The several kinds of corn are not everywhere the same; and even where they are the same, they do not always bear a similar name. The kinds most universally grown are spelt, by the ancients known as "adorea," winter wheat,1 and wheat;2 all these being common to many countries. Arinca was originally peculiar to Gaul, though now it is widely diffused over Italy as well. Egypt, too, Syria, Cilicia, Asia, and Greece, have their own peculiar kinds, known by the names of zea,3 olyra, and wheat.4 In Egypt, they make a fine flour from wheat of their own growth, but it is by no means equal to that of Italy.

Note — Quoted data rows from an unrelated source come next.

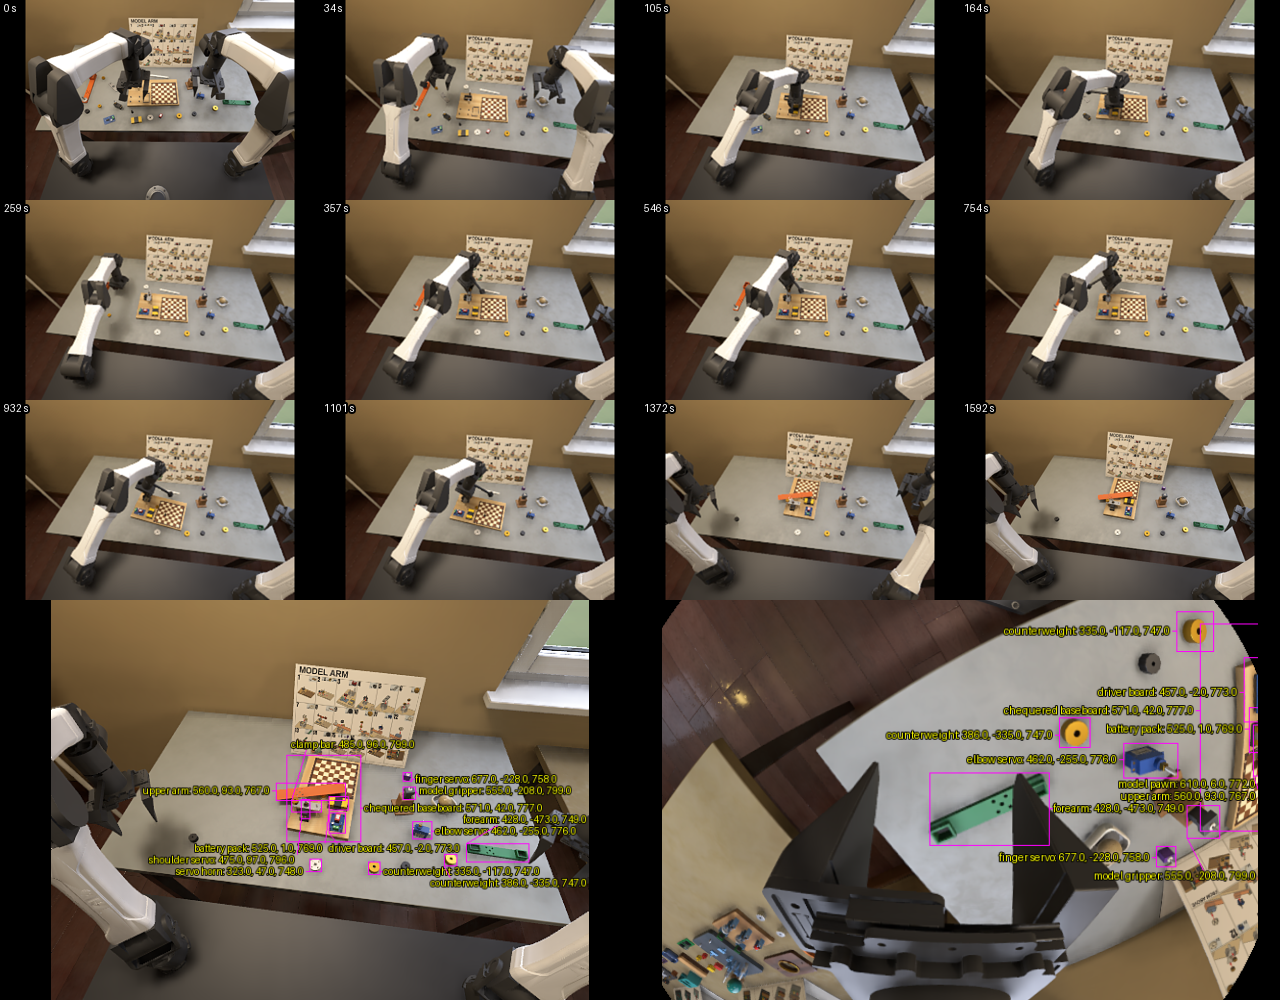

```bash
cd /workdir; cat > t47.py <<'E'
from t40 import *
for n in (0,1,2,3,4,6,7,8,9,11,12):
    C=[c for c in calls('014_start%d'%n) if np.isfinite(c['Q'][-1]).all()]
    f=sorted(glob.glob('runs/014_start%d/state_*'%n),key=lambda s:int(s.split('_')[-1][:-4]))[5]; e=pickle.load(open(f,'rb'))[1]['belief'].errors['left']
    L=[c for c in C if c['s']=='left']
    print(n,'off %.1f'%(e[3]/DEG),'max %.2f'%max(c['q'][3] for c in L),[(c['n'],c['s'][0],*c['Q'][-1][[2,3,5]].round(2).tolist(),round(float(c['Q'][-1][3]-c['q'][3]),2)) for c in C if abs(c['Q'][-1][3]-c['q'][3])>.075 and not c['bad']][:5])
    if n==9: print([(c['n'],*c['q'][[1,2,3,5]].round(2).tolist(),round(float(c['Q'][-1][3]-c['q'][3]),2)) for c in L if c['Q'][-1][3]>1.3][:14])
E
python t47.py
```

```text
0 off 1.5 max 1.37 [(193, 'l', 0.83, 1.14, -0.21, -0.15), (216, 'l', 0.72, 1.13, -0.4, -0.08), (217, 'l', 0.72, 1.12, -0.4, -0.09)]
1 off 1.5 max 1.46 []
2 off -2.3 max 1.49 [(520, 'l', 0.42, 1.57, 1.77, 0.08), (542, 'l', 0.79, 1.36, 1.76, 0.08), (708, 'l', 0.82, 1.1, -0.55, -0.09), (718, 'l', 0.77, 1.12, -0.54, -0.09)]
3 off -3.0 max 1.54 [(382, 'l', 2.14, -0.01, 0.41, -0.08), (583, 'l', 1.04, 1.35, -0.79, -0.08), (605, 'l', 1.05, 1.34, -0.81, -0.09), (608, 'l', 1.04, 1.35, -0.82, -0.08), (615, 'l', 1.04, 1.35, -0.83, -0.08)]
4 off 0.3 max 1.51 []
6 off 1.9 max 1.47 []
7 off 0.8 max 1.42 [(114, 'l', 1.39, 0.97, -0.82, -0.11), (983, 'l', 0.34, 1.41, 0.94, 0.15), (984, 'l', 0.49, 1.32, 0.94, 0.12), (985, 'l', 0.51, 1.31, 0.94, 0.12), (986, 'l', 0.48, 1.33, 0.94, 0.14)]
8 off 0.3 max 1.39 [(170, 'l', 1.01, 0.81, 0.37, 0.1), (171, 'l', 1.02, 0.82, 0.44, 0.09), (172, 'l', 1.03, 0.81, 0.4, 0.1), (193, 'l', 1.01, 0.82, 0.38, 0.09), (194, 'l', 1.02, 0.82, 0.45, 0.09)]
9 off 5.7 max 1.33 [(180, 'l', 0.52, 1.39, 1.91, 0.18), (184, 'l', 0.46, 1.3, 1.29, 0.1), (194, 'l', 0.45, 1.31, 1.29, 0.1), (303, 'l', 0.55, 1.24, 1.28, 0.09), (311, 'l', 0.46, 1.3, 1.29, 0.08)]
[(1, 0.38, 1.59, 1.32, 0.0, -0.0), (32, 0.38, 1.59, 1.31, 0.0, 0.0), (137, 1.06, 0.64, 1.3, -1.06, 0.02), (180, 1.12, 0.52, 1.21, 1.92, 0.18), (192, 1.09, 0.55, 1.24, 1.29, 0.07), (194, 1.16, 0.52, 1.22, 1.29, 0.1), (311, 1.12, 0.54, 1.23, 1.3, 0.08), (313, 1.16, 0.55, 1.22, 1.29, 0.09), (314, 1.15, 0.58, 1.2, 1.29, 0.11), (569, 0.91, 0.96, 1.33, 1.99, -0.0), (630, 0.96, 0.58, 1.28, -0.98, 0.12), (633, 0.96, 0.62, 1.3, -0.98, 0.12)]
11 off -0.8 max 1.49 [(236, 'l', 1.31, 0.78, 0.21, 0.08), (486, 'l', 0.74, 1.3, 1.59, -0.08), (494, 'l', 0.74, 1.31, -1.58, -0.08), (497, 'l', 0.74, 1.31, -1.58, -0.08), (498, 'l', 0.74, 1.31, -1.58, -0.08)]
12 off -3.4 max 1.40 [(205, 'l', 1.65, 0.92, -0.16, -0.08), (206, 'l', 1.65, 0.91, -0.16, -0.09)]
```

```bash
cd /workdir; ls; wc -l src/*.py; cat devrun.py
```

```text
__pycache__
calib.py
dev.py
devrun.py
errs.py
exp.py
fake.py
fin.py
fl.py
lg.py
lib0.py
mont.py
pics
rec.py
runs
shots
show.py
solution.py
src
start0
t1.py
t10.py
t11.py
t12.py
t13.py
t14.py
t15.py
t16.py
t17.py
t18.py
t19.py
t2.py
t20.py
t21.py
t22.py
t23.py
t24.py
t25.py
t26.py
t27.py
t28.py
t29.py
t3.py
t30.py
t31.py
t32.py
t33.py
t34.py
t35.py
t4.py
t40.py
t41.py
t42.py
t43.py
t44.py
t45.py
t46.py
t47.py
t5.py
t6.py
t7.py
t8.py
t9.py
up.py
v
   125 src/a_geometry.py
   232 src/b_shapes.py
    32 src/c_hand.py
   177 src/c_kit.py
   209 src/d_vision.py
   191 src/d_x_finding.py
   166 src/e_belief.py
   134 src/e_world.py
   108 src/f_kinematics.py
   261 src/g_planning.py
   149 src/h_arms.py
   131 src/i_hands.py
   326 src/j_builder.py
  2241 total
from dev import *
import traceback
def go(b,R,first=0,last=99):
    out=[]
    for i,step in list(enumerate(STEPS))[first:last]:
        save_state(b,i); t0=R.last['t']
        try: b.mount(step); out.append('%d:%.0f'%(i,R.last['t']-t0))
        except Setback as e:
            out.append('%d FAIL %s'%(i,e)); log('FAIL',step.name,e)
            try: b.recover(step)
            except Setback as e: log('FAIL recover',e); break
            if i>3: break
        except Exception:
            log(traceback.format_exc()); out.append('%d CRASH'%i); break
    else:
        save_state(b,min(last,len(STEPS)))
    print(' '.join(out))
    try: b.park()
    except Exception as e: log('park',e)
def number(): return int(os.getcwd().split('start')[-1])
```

Those countries which employ zea, have no spelt. Zea, however, is to be found in Italy, and in Campania more particularly, where it is known by the name of "seed."5 The grain that bears this name enjoys a very considerable celebrity, as we shall have occasion to state6 on another occasion; and it is in honour of this that Homer7 uses the expression, ζείδωρος ἄρουρα, and not, as some suppose, from the fact of the earth giving life.8 Amylum is made, too, from this grain, but of a coarser9 quality than the kind already mentioned;10 this, however, is the only difference that is perceptible.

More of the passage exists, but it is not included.